1.1 Economic Impact

There are around 40 to 50 spices of global economic and culinary importance. There are also many other species that are used in traditional cooking in the region of their natural occurrence but have yet to reach any significant trade [8] . The major spices of international trade have well known stable long-term markets but most species tend to be commodities and as such there is competition and price fluctuations . The value of global spice imports is estimated at US$2 to 2.4 billion and in 2002 pepper topped the list with 20% of the total value followed by capsicum (18%), vanilla (13%), nutmeg/mace/cardamom (9%), spice seeds (8%) and ginger (6%). The major spice production is in the tropics from developing and least developed countries. There is also a very significant domestic consumption of spices in many spice-producing countries. The supply side of the industry has always been dynamic and has been punctuated by periodic relocations of the major production areas. To remain competitive , countries such as India are moving into the value-added sector producing spice essential oils, oleoresins, powders, speciality extracts and blends. In addition, India has established spice Agri-Export Zones and they are actively developing capabilities in quality management, improved packaging and technology innovation in production and processing . The largest spice importer is the European Union (with Germany being the leading country in the EU). The USA and Japan are the two largest single country importers of spices. In the EU countries, 55-60% of the total spice and herb use is for industrial consumption, 35-40% by the retail sector and 10-15% by the catering sector. The high industrial sector use reflects the growing popularity of ready-to-use spice mixtures. Another reason is the increasing consumption of processed foods and ready to eat dishes, which often rely on spices and herbs to retain and enhance food flavour.

The ever more stringent regulations governing the international trade in spices and their derivatives for culinary use in food processing will mean that spice producers who ignore such specifications will eventually lose their markets to quality producers.

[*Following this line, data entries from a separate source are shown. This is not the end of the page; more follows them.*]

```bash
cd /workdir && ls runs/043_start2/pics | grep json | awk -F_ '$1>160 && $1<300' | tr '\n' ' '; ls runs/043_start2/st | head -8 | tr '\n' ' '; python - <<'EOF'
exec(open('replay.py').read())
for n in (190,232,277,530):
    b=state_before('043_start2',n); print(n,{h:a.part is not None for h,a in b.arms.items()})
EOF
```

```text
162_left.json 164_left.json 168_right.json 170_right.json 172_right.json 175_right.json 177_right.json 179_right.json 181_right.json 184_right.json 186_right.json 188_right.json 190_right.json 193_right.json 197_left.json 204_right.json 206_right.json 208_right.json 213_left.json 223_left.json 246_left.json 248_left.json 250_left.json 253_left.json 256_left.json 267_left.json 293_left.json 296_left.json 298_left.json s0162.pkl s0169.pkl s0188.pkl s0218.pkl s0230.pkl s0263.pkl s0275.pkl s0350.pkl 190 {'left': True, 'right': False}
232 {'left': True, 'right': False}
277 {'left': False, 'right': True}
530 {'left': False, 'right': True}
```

For example, the EU (European Union) has aflatoxin regulations to detect contaminated consignments and restrict their import while adulteration of spices with colourants has led to product ban.

Some two hundred essential oils are produced and traded internationally in volumes that range from 20-30,000 tonnes for orange oil to less than 100 kg for some specialty flower extracts. Prices vary widely but for the majority of oils traded in volume fall within the range of US$4- $60/kg and for specialist s minor oils the price can be many hundreds of US$/kg. The citrus oils (orange, lemon, tangerine, lime, manadarin, grapefruit etc.) plus the mint oils have by far the largest number of important applications in tonnages as well as variety of flavours. The seasoning oils of spices and herbs (clove bud, coriander, cinnamon, garlic, nutmeg, onion etc) are traded in lesser quantities and have more selected applications. The majority of other oils are used in even lower quantities and have more targeted applications.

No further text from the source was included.